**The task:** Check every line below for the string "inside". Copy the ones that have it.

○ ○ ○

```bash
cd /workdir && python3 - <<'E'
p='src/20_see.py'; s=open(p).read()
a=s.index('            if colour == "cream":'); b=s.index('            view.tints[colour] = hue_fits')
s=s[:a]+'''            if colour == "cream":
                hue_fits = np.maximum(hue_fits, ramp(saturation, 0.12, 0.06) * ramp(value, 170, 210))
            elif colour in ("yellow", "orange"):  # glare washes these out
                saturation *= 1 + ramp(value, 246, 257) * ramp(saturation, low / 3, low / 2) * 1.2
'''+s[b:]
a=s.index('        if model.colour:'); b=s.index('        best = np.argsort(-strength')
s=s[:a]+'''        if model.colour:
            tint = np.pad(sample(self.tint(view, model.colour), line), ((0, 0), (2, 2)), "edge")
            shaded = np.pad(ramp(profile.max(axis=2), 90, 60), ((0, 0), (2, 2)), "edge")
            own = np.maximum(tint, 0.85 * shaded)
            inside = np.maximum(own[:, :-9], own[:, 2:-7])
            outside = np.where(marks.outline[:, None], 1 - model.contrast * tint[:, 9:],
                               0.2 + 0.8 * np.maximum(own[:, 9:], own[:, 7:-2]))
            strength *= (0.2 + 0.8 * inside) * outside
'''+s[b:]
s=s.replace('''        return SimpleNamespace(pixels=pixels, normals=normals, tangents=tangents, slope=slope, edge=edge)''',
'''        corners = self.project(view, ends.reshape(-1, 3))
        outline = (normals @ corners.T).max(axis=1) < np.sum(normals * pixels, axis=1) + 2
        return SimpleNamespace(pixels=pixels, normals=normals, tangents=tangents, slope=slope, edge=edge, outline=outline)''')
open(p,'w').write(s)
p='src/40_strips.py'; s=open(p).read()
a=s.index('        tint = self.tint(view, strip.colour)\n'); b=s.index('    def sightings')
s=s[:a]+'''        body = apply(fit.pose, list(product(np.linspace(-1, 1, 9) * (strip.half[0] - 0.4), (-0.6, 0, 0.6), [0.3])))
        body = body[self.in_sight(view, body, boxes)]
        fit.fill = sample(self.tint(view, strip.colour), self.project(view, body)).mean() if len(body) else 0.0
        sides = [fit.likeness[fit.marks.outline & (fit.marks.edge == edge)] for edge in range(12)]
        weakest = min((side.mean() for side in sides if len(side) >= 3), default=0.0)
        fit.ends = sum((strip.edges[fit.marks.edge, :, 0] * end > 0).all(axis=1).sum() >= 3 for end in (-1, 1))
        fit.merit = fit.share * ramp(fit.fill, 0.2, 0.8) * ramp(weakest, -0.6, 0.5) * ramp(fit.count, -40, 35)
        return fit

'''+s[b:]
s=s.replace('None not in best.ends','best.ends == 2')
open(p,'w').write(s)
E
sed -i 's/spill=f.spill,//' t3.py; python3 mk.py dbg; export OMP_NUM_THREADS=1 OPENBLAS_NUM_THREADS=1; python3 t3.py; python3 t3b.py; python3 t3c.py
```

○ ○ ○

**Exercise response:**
            inside = np.maximum(own[:, :-9], own[:, 2:-7])
            strength *= (0.2 + 0.8 * inside) * outside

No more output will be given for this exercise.